Aquel golpe hizo reaccionar a Mantilla, uno de los muchos jugadores que han sufrido problemas por su frecuente exposición al sol. «Desde que supe que tenía cáncer ya empecé a darle vueltas a lo de la Fundación. El objetivo es concienciar y educar a la gente, sobre todo a los niños, del peligro de exponerse al sol sin la prevención adecuada; desarrollar programas de investigación acerca del melanoma y del cáncer de piel; e intentar fomentar la realización de deporte seguro si este se lleva a cabo bajo el sol», explicó el tenista en una entrevista en 2013 acerca de la sociedad que había fundado. «Yo fui un ignorante. Nunca pensé que el sol podía hacer tanto daño. Por eso creo que enseñar a la gente unos hábitos de protección solar es necesario. El objetivo es llevar la Fundación a todo el mundo y aportar nuestro granito de arena a la lucha contra el cáncer de piel», reforzó el catalán.
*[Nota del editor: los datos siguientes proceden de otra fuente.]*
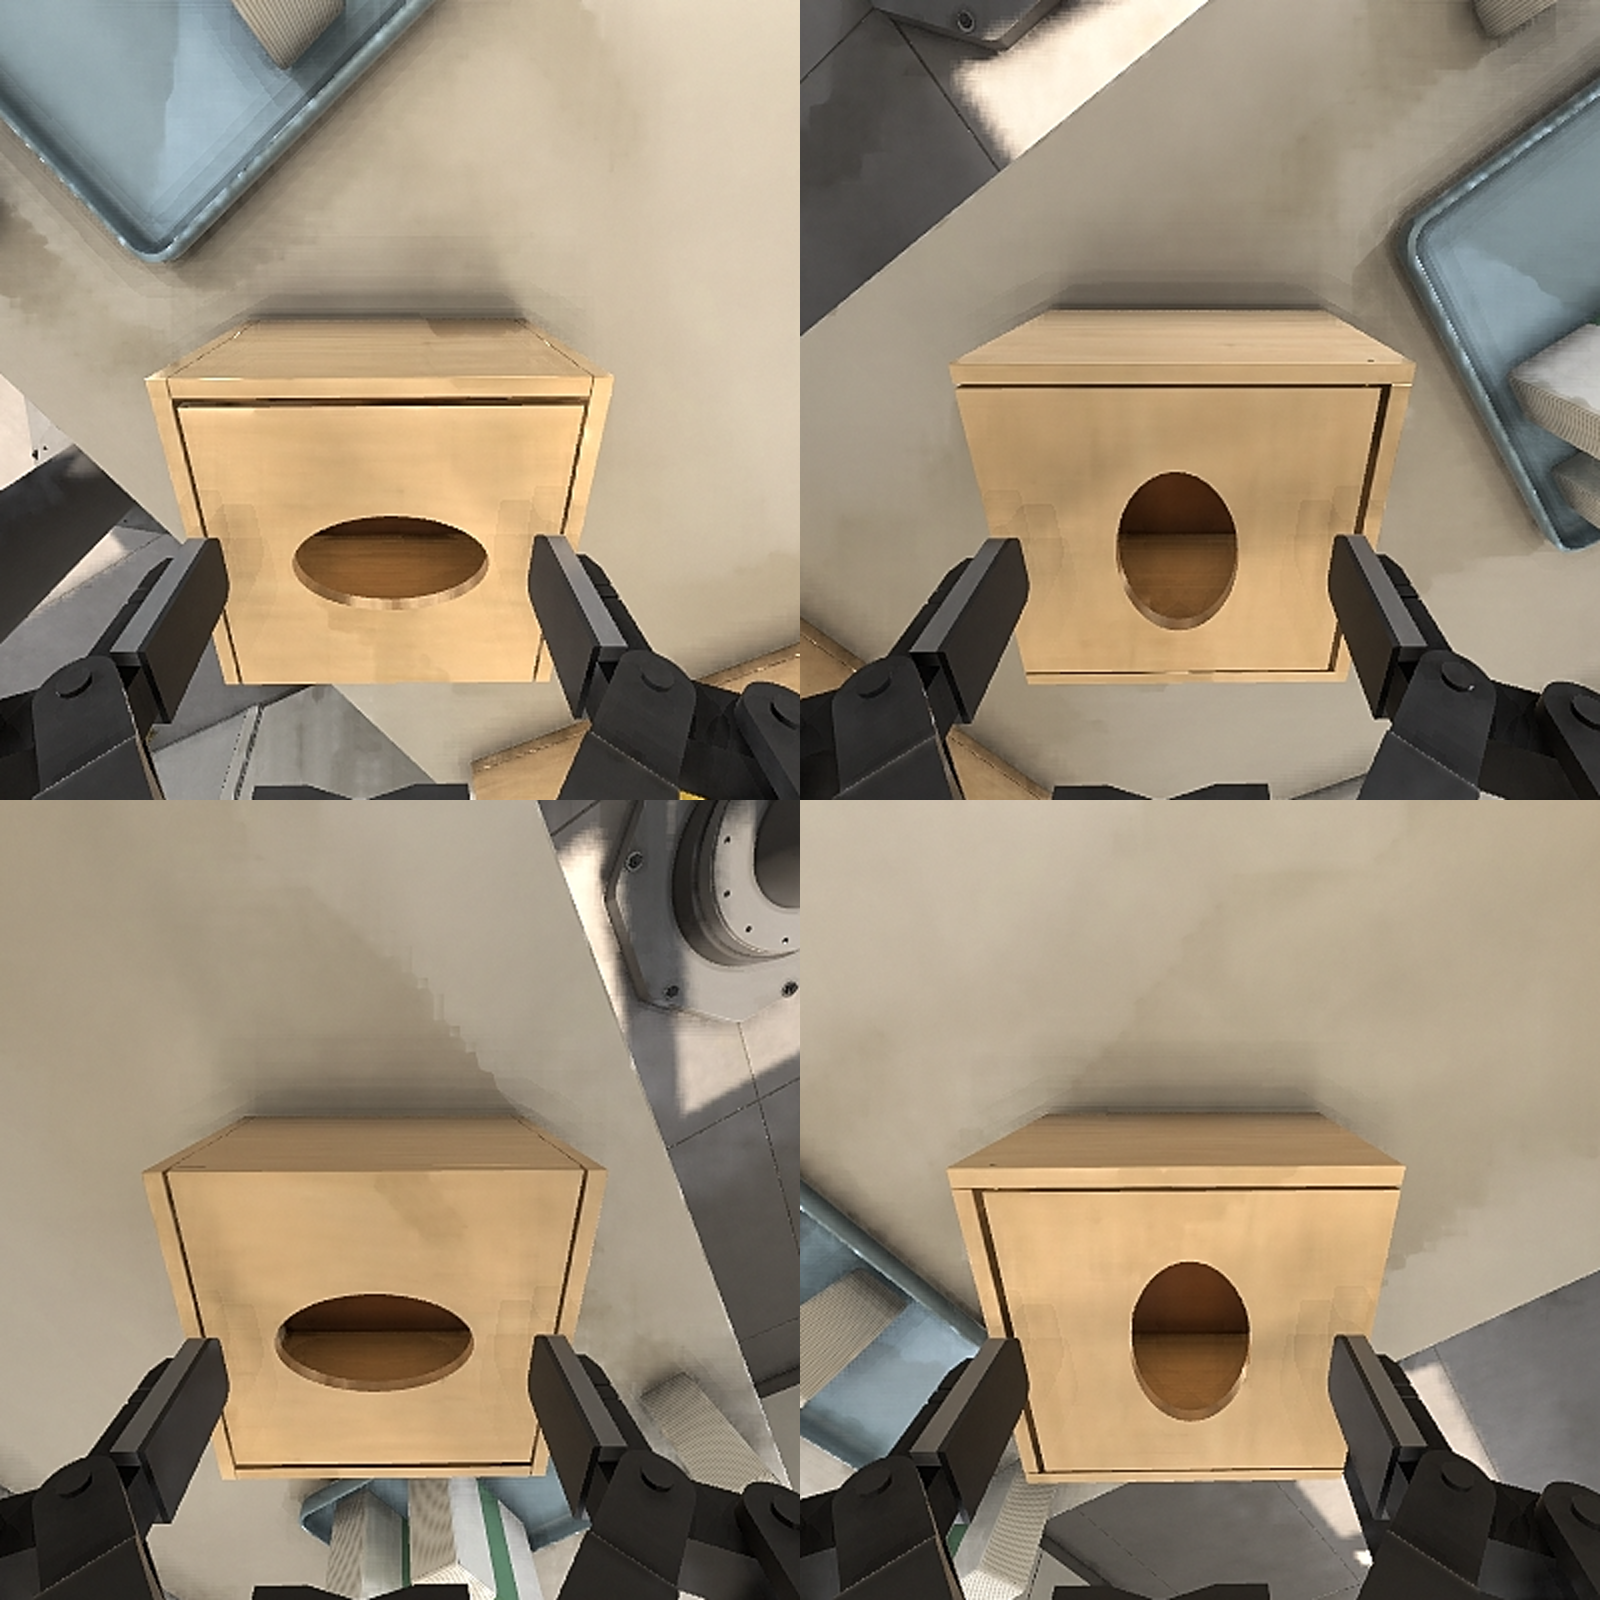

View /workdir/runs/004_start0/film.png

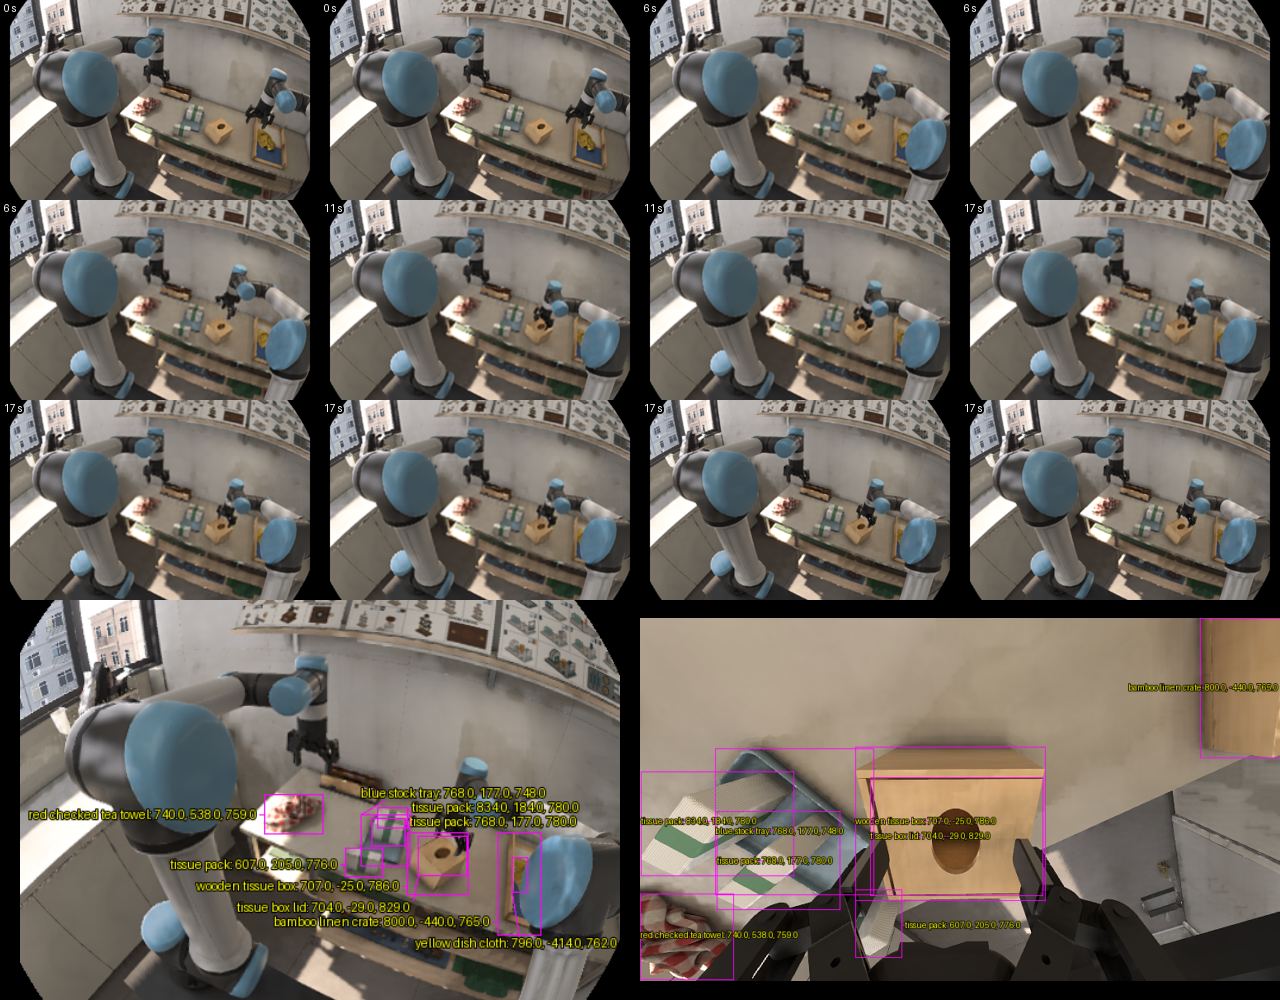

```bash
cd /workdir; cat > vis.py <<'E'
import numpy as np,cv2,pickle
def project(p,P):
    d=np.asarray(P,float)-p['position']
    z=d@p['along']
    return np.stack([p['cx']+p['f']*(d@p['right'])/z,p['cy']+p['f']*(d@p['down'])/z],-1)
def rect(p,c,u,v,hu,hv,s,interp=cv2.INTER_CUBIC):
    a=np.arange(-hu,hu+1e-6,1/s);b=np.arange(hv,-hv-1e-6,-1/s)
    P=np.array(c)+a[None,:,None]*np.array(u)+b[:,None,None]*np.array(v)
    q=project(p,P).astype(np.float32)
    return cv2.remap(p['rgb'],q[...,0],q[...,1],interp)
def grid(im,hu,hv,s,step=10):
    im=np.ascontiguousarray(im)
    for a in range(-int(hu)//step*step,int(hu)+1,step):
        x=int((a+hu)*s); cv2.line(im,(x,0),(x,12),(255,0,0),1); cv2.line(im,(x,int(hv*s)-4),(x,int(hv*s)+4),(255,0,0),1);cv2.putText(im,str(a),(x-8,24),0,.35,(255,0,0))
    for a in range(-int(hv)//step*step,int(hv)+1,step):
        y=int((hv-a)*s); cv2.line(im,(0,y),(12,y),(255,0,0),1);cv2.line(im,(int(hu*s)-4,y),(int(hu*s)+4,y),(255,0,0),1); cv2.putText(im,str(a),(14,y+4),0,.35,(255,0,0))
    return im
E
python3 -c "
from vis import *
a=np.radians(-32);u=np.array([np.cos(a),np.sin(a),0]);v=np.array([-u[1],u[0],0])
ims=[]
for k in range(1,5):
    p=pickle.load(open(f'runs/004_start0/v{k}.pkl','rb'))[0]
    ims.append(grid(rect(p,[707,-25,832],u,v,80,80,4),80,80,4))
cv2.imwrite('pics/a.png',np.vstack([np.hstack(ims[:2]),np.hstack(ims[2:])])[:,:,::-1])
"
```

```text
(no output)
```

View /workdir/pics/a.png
Al final nos vemos en una situación irrisoria. El tenis, un deporte que mueve millones y millones a lo largo de todo el mundo, que coloca año tras a año a sus jugadores en la lista de mejores pagados, un negocio que vacía sus bolsillos cada temporada para mejorar las instalaciones y crear nuevos torneos… a la hora de la verdad es incapaz de cuidar a sus estrellas y evitar que algo tan natural y tan servicial como el Sol les ponga en complicaciones. Y más vacilante todavía. En pleno 2016, cinco décadas después de que esta industria se profesionalizara, el ejercicio de la misma todavía depende de la climatología. ¿Qué deporte puede sostener una disyuntiva de esta categoría? Pensaba que realmente habitábamos ya en los tiempos modernos pero, para algunas asuntos, seguimos anclados en la época del blanco y negro. Como diría la canción, Miami me lo confirmó. Y sin la ayuda de Marc Anthony.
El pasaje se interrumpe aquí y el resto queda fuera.